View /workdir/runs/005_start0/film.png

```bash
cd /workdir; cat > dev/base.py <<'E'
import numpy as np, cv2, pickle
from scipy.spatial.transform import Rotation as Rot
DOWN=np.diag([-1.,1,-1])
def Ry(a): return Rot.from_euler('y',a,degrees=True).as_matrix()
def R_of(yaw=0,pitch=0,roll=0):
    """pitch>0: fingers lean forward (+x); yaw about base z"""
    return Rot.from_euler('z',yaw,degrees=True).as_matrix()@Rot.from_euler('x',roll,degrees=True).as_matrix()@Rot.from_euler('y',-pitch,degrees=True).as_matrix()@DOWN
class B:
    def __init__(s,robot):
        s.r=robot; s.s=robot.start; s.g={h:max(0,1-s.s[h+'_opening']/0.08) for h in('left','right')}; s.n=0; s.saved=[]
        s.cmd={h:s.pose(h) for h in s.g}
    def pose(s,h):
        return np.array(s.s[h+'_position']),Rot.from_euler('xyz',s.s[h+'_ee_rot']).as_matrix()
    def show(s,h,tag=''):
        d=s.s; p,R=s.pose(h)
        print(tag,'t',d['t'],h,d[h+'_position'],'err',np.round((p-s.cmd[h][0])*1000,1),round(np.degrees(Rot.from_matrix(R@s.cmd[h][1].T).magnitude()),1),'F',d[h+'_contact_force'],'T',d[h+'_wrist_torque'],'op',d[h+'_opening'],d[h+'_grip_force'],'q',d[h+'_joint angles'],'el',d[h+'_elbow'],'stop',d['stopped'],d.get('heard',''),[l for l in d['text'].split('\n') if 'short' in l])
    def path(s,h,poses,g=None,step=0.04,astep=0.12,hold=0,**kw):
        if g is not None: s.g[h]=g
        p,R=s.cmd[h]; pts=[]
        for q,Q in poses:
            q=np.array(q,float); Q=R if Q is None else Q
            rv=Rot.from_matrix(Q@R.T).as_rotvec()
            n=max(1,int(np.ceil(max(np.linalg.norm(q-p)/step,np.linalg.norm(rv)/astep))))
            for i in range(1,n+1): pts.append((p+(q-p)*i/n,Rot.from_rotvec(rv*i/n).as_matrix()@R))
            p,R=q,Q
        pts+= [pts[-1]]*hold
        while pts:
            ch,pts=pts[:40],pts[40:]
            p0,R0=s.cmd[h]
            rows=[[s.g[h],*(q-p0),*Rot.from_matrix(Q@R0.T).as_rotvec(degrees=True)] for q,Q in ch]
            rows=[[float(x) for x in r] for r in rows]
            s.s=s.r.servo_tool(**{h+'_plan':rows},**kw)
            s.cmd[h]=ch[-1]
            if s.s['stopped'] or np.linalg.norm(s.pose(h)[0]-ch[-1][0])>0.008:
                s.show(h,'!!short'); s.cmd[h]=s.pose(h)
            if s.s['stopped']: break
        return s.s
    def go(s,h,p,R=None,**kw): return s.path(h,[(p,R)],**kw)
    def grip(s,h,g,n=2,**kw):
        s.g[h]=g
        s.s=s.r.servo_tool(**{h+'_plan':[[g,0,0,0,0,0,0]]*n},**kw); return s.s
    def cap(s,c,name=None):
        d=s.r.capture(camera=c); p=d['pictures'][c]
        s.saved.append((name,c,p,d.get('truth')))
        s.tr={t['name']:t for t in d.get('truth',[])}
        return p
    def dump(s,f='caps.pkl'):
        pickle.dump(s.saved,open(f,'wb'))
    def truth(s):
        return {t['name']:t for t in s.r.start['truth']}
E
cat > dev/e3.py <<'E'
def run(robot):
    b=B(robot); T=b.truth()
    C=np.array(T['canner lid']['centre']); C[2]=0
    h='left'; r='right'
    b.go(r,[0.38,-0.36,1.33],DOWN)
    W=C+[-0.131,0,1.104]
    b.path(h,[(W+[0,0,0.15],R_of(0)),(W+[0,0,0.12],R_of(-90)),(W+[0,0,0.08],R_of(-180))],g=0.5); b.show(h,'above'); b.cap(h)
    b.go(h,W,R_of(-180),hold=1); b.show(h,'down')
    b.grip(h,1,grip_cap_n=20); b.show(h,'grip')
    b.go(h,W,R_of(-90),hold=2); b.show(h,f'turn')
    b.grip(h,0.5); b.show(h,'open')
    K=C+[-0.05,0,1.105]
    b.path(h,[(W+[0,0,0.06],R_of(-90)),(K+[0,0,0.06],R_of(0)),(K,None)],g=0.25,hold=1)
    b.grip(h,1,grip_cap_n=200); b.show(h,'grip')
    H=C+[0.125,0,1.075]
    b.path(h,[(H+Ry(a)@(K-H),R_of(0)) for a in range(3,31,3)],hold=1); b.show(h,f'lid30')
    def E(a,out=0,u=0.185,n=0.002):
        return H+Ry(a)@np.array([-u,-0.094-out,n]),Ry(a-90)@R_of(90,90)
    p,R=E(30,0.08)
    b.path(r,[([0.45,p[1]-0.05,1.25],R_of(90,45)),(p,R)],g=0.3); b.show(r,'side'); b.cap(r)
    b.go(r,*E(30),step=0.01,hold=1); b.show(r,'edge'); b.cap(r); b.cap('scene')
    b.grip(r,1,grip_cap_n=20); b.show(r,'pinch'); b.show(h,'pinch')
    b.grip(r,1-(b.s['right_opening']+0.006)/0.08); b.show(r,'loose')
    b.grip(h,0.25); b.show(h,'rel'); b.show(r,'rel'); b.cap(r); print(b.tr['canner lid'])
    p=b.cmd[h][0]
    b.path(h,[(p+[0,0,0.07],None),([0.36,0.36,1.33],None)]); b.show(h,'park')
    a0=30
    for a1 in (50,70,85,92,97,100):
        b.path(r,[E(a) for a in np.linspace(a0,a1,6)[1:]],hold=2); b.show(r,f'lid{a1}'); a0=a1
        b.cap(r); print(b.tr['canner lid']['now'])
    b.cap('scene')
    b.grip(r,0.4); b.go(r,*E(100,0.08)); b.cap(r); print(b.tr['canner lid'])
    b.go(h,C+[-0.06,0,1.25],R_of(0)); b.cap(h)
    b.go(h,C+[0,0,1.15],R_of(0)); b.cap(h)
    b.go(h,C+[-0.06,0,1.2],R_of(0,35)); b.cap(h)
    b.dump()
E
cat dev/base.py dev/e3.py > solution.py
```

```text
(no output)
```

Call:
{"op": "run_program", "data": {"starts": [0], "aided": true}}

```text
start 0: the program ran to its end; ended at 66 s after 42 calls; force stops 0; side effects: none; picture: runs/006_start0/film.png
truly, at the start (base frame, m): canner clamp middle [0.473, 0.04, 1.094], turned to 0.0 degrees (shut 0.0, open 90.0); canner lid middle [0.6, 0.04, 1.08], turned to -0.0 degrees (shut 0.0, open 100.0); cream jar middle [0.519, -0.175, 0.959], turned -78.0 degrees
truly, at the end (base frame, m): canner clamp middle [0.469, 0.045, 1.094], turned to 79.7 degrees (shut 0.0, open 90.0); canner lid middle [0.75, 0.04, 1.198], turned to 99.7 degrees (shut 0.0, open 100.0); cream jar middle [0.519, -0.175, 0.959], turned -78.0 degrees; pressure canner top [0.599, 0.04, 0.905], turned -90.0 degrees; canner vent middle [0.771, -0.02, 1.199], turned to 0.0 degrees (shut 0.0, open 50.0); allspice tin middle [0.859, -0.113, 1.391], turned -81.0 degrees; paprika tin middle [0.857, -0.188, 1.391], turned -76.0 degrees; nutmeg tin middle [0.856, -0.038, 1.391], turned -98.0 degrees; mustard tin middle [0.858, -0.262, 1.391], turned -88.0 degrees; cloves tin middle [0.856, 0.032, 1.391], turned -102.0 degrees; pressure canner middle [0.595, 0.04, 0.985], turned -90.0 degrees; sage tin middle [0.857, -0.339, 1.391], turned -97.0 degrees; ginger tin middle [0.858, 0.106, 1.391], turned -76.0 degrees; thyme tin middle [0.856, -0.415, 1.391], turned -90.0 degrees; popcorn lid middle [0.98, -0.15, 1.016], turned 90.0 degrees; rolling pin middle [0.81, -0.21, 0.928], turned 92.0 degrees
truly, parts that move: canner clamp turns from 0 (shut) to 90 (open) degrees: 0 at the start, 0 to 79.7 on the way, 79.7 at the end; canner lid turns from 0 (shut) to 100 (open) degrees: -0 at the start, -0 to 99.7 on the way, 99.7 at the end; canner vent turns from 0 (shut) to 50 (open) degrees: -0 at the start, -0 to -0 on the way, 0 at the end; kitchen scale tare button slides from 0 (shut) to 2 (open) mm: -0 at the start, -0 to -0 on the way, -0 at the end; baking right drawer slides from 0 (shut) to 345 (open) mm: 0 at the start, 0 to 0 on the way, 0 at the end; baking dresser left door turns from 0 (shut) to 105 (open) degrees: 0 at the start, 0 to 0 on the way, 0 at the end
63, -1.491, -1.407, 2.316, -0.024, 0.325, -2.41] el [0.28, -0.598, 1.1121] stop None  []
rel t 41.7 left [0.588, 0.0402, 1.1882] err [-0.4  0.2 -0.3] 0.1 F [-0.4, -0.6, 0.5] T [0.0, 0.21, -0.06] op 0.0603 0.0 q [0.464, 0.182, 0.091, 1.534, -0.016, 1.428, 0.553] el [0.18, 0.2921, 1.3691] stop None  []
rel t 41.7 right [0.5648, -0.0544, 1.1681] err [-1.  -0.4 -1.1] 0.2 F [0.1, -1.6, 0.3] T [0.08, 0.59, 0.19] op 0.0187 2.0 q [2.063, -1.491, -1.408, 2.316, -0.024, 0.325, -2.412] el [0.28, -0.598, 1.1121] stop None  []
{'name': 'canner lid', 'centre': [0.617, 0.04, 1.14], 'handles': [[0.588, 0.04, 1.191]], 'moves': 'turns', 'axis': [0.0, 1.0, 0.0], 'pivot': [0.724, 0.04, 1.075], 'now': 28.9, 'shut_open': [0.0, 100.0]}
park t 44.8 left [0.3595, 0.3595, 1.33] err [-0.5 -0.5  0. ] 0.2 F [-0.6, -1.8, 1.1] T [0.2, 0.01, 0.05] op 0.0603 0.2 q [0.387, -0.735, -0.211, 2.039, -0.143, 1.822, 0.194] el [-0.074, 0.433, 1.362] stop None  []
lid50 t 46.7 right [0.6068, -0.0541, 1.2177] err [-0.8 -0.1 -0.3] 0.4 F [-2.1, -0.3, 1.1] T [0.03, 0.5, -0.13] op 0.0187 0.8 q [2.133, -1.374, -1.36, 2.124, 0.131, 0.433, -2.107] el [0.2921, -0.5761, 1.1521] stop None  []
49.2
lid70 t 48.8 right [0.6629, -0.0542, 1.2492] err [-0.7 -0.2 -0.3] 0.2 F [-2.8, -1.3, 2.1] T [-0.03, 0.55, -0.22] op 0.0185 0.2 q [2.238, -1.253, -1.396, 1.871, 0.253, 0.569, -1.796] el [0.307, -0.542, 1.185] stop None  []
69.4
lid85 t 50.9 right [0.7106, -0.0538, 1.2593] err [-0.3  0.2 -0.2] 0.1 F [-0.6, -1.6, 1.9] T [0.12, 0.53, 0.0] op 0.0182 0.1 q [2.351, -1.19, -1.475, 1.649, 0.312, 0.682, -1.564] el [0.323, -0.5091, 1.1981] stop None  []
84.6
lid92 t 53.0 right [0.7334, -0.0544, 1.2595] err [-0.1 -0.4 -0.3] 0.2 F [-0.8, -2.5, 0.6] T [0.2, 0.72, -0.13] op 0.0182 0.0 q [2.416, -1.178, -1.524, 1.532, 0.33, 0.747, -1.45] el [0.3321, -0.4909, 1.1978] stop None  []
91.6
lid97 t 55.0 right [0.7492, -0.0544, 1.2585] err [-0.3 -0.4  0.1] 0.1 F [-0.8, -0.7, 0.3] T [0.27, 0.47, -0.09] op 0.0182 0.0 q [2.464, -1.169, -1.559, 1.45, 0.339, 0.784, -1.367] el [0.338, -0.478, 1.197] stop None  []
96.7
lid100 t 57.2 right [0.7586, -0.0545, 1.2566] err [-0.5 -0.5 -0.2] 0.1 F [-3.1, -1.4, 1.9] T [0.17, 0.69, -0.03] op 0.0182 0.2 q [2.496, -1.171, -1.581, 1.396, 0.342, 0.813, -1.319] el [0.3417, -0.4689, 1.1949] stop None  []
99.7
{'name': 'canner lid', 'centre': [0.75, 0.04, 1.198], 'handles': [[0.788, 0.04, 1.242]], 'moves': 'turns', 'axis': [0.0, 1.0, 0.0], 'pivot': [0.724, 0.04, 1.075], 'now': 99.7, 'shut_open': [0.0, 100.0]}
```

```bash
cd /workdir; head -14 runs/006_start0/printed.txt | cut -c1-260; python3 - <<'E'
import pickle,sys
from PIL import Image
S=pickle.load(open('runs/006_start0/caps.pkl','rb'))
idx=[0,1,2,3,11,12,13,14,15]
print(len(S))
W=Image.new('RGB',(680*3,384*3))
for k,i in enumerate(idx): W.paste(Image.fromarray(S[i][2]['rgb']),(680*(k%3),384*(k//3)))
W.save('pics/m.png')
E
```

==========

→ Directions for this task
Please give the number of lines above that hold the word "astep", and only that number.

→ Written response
2